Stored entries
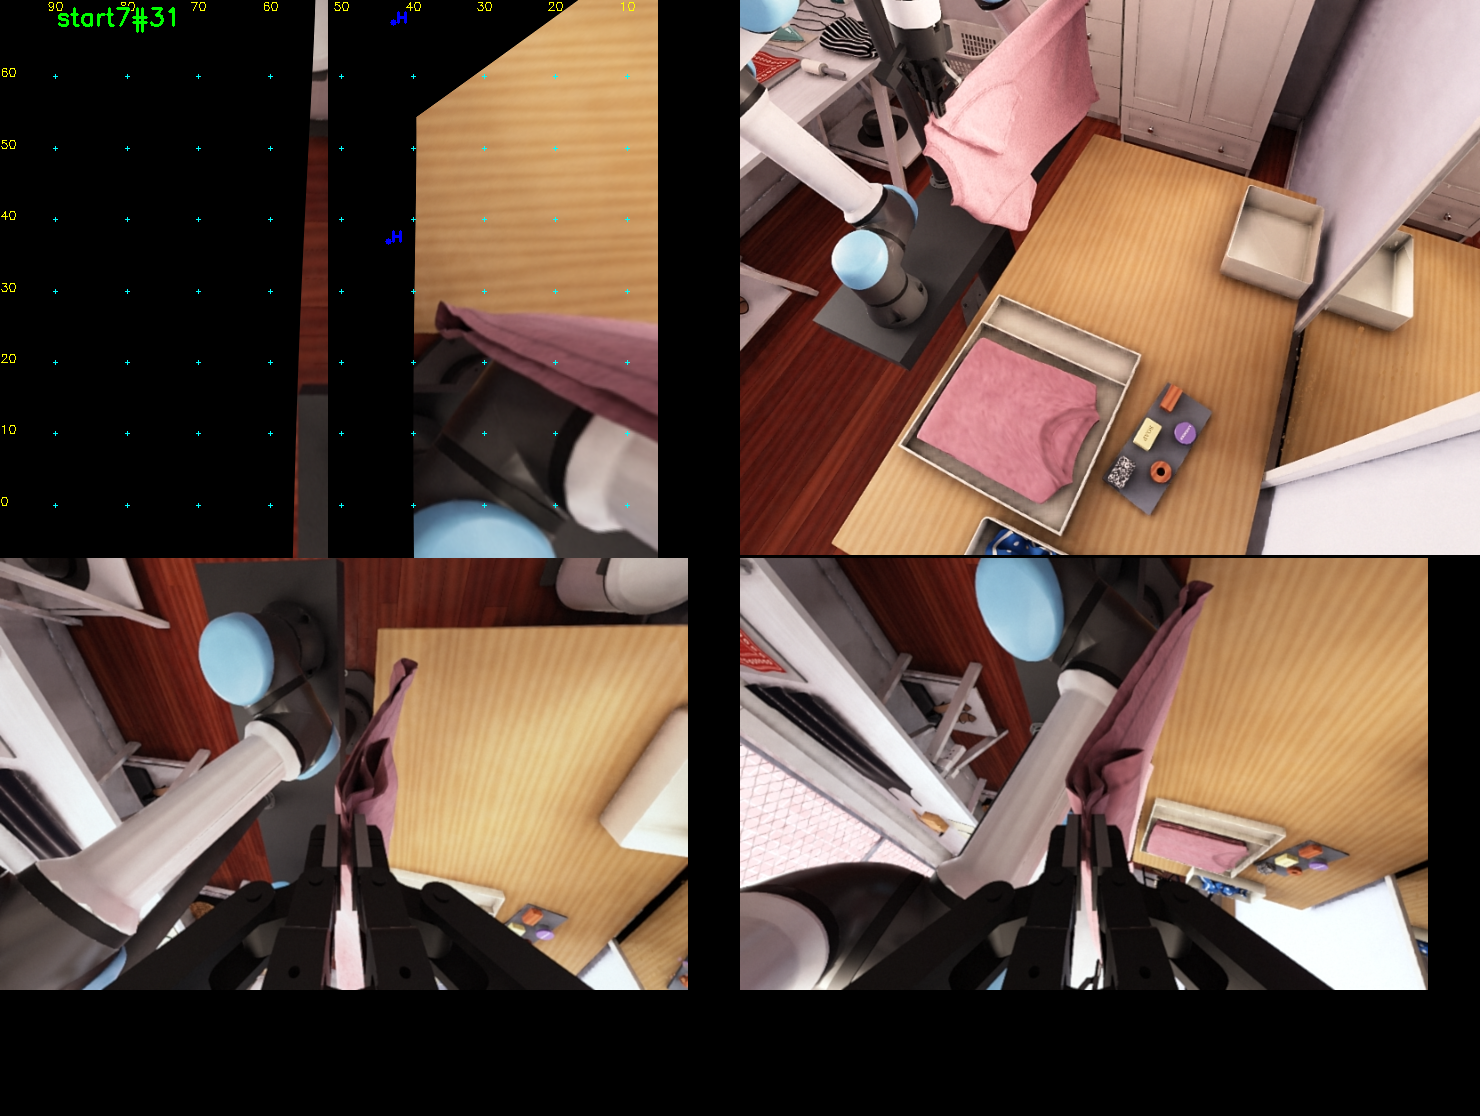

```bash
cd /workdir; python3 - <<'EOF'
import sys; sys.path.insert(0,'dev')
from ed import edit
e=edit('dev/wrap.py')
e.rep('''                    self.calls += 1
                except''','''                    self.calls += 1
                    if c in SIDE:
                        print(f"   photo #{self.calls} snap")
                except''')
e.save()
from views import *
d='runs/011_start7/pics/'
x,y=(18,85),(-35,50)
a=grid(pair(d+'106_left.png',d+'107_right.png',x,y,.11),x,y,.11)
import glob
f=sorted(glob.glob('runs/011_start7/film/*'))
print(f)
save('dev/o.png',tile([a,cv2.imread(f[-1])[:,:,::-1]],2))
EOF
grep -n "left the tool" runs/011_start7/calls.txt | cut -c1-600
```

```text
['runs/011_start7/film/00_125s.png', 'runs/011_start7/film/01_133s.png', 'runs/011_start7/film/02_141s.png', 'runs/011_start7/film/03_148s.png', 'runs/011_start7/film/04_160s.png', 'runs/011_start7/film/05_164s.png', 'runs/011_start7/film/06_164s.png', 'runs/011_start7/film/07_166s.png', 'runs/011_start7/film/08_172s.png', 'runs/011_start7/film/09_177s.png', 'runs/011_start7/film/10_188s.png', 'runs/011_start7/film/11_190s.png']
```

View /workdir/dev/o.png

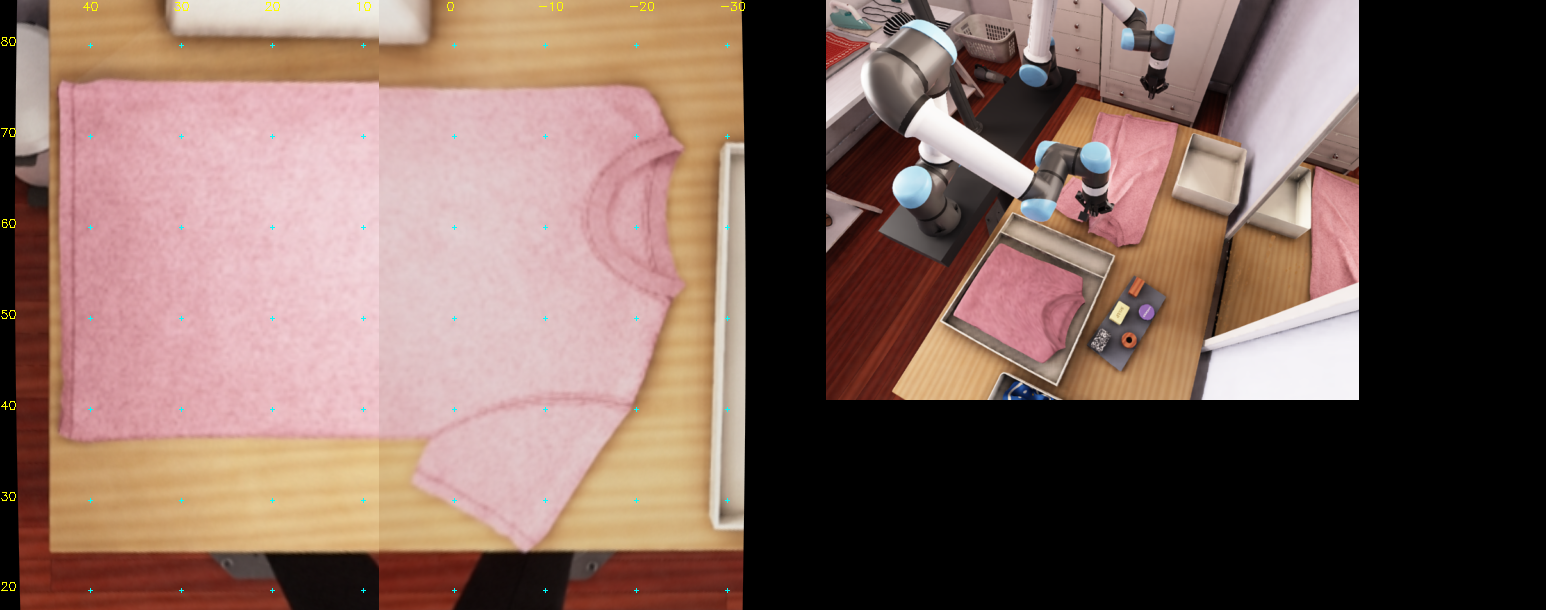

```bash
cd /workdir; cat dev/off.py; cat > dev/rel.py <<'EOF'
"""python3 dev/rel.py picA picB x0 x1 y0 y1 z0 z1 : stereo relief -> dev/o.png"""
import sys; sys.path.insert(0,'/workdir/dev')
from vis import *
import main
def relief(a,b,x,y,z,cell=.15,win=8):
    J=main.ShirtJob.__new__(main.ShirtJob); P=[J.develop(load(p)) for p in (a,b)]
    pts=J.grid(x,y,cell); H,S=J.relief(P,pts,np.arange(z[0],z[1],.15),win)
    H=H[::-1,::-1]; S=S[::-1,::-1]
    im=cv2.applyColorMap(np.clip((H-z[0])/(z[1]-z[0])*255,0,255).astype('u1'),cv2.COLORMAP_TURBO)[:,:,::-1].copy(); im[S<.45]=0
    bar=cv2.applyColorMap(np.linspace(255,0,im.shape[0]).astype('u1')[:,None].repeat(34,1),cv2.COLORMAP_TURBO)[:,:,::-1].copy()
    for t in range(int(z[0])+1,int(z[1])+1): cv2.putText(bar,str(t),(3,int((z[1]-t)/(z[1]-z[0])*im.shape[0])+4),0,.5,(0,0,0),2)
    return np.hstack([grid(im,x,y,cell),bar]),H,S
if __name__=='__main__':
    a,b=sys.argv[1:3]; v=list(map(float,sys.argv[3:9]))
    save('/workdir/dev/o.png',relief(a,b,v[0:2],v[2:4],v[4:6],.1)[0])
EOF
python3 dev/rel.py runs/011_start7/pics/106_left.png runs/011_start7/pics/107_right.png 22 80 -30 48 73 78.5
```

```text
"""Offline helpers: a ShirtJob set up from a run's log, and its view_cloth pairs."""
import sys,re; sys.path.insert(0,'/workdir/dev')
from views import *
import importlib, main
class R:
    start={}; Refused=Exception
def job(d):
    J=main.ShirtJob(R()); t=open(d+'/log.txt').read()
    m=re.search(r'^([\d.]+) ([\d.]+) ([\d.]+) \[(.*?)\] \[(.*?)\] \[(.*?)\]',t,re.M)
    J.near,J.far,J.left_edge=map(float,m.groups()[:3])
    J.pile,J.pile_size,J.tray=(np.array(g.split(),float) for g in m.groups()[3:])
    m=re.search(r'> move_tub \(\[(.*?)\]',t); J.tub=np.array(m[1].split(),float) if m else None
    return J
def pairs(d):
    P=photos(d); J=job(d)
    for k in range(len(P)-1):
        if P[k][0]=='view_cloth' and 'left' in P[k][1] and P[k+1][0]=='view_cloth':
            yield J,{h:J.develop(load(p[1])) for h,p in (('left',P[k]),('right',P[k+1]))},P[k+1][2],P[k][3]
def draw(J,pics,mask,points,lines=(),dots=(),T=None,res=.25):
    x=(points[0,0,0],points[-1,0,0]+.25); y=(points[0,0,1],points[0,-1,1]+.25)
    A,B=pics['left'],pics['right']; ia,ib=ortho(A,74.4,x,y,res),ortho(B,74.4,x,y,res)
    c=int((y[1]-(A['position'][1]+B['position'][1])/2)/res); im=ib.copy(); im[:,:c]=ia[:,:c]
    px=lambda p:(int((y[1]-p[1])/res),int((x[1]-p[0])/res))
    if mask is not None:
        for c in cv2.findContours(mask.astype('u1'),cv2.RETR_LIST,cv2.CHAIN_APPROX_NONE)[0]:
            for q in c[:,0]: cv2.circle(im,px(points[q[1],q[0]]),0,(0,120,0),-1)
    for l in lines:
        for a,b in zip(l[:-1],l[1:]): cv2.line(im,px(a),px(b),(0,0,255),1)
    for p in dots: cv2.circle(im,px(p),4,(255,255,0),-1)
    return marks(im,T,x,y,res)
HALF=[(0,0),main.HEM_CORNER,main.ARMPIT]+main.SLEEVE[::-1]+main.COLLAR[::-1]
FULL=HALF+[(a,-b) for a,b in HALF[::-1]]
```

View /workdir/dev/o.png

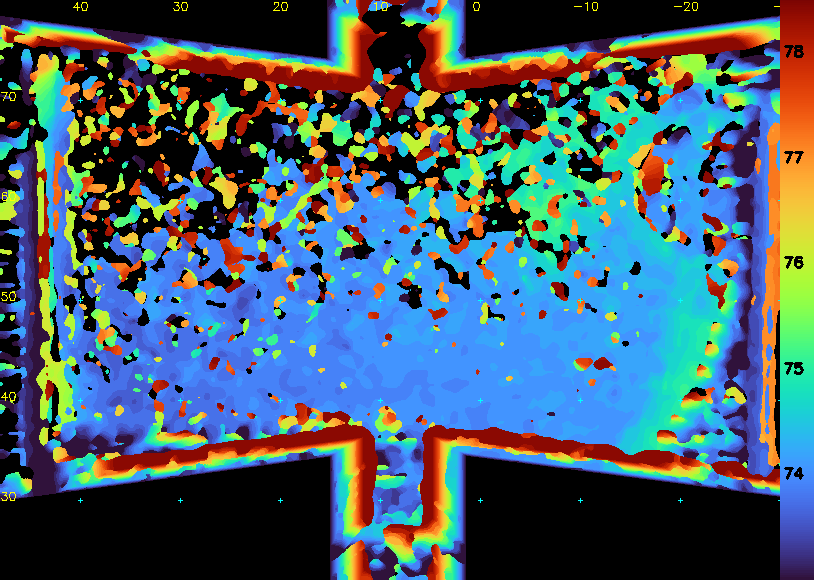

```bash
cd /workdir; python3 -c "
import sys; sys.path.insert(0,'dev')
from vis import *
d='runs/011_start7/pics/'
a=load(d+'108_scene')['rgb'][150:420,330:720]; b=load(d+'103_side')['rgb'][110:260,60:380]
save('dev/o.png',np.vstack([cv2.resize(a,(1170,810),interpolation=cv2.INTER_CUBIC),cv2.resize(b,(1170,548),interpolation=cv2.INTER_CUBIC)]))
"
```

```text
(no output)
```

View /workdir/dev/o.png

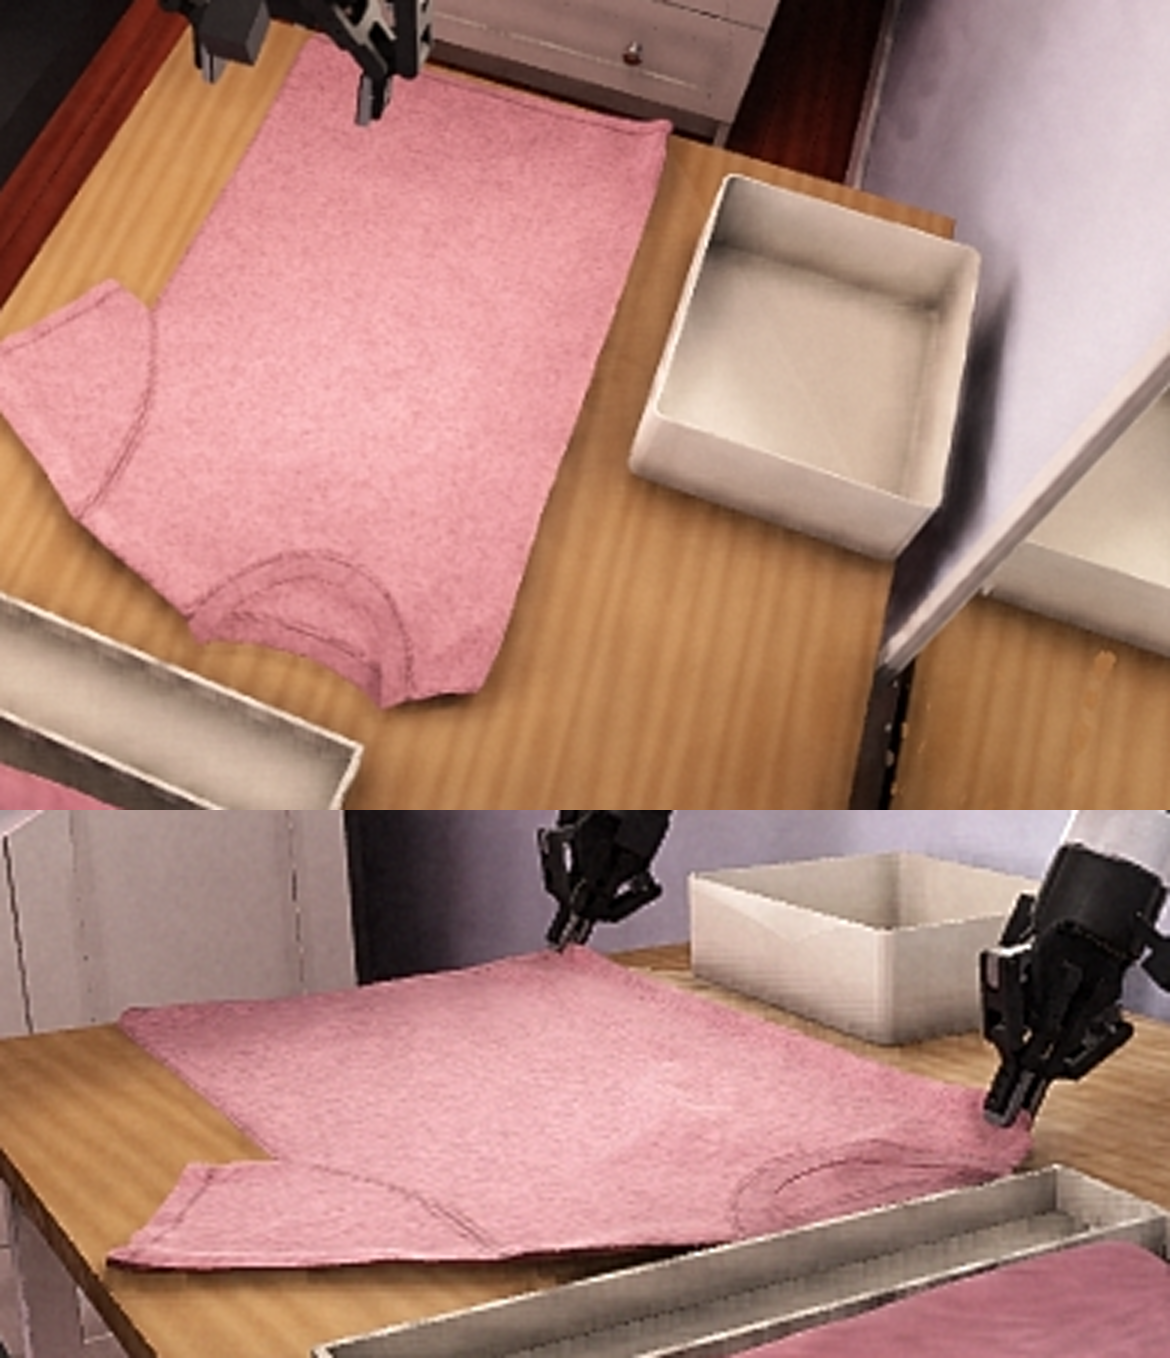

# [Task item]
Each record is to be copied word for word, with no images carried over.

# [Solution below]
```bash
cd /workdir; python3 - <<'EOF'
import sys; sys.path.insert(0,'dev')
from ed import edit
e=edit('dev/wrap.py')
e.rep('''                    self.calls += 1
                except''','''                    self.calls += 1
                    if c in SIDE:
                        print(f"   photo #{self.calls} snap")
                except''')
e.save()
from views import *
d='runs/011_start7/pics/'
x,y=(18,85),(-35,50)
a=grid(pair(d+'106_left.png',d+'107_right.png',x,y,.11),x,y,.11)
import glob
f=sorted(glob.glob('runs/011_start7/film/*'))
print(f)
save('dev/o.png',tile([a,cv2.imread(f[-1])[:,:,::-1]],2))
EOF
grep -n "left the tool" runs/011_start7/calls.txt | cut -c1-600
```

```text
['runs/011_start7/film/00_125s.png', 'runs/011_start7/film/01_133s.png', 'runs/011_start7/film/02_141s.png', 'runs/011_start7/film/03_148s.png', 'runs/011_start7/film/04_160s.png', 'runs/011_start7/film/05_164s.png', 'runs/011_start7/film/06_164s.png', 'runs/011_start7/film/07_166s.png', 'runs/011_start7/film/08_172s.png', 'runs/011_start7/film/09_177s.png', 'runs/011_start7/film/10_188s.png', 'runs/011_start7/film/11_190s.png']
```

View /workdir/dev/o.png


```bash
cd /workdir; cat dev/off.py; cat > dev/rel.py <<'EOF'
"""python3 dev/rel.py picA picB x0 x1 y0 y1 z0 z1 : stereo relief -> dev/o.png"""
import sys; sys.path.insert(0,'/workdir/dev')
from vis import *
import main
def relief(a,b,x,y,z,cell=.15,win=8):
    J=main.ShirtJob.__new__(main.ShirtJob); P=[J.develop(load(p)) for p in (a,b)]
    pts=J.grid(x,y,cell); H,S=J.relief(P,pts,np.arange(z[0],z[1],.15),win)
    H=H[::-1,::-1]; S=S[::-1,::-1]
    im=cv2.applyColorMap(np.clip((H-z[0])/(z[1]-z[0])*255,0,255).astype('u1'),cv2.COLORMAP_TURBO)[:,:,::-1].copy(); im[S<.45]=0
    bar=cv2.applyColorMap(np.linspace(255,0,im.shape[0]).astype('u1')[:,None].repeat(34,1),cv2.COLORMAP_TURBO)[:,:,::-1].copy()
    for t in range(int(z[0])+1,int(z[1])+1): cv2.putText(bar,str(t),(3,int((z[1]-t)/(z[1]-z[0])*im.shape[0])+4),0,.5,(0,0,0),2)
    return np.hstack([grid(im,x,y,cell),bar]),H,S
if __name__=='__main__':
    a,b=sys.argv[1:3]; v=list(map(float,sys.argv[3:9]))
    save('/workdir/dev/o.png',relief(a,b,v[0:2],v[2:4],v[4:6],.1)[0])
EOF
python3 dev/rel.py runs/011_start7/pics/106_left.png runs/011_start7/pics/107_right.png 22 80 -30 48 73 78.5
```

```text
"""Offline helpers: a ShirtJob set up from a run's log, and its view_cloth pairs."""
import sys,re; sys.path.insert(0,'/workdir/dev')
from views import *
import importlib, main
class R:
    start={}; Refused=Exception
def job(d):
    J=main.ShirtJob(R()); t=open(d+'/log.txt').read()
    m=re.search(r'^([\d.]+) ([\d.]+) ([\d.]+) \[(.*?)\] \[(.*?)\] \[(.*?)\]',t,re.M)
    J.near,J.far,J.left_edge=map(float,m.groups()[:3])
    J.pile,J.pile_size,J.tray=(np.array(g.split(),float) for g in m.groups()[3:])
    m=re.search(r'> move_tub \(\[(.*?)\]',t); J.tub=np.array(m[1].split(),float) if m else None
    return J
def pairs(d):
    P=photos(d); J=job(d)
    for k in range(len(P)-1):
        if P[k][0]=='view_cloth' and 'left' in P[k][1] and P[k+1][0]=='view_cloth':
            yield J,{h:J.develop(load(p[1])) for h,p in (('left',P[k]),('right',P[k+1]))},P[k+1][2],P[k][3]
def draw(J,pics,mask,points,lines=(),dots=(),T=None,res=.25):
    x=(points[0,0,0],points[-1,0,0]+.25); y=(points[0,0,1],points[0,-1,1]+.25)
    A,B=pics['left'],pics['right']; ia,ib=ortho(A,74.4,x,y,res),ortho(B,74.4,x,y,res)
    c=int((y[1]-(A['position'][1]+B['position'][1])/2)/res); im=ib.copy(); im[:,:c]=ia[:,:c]
    px=lambda p:(int((y[1]-p[1])/res),int((x[1]-p[0])/res))
    if mask is not None:
        for c in cv2.findContours(mask.astype('u1'),cv2.RETR_LIST,cv2.CHAIN_APPROX_NONE)[0]:
            for q in c[:,0]: cv2.circle(im,px(points[q[1],q[0]]),0,(0,120,0),-1)
    for l in lines:
        for a,b in zip(l[:-1],l[1:]): cv2.line(im,px(a),px(b),(0,0,255),1)
    for p in dots: cv2.circle(im,px(p),4,(255,255,0),-1)
    return marks(im,T,x,y,res)
HALF=[(0,0),main.HEM_CORNER,main.ARMPIT]+main.SLEEVE[::-1]+main.COLLAR[::-1]
FULL=HALF+[(a,-b) for a,b in HALF[::-1]]
```

View /workdir/dev/o.png


```bash
cd /workdir; python3 -c "
import sys; sys.path.insert(0,'dev')
from vis import *
d='runs/011_start7/pics/'
a=load(d+'108_scene')['rgb'][150:420,330:720]; b=load(d+'103_side')['rgb'][110:260,60:380]
save('dev/o.png',np.vstack([cv2.resize(a,(1170,810),interpolation=cv2.INTER_CUBIC),cv2.resize(b,(1170,548),interpolation=cv2.INTER_CUBIC)]))
"
```

```text
(no output)
```

View /workdir/dev/o.png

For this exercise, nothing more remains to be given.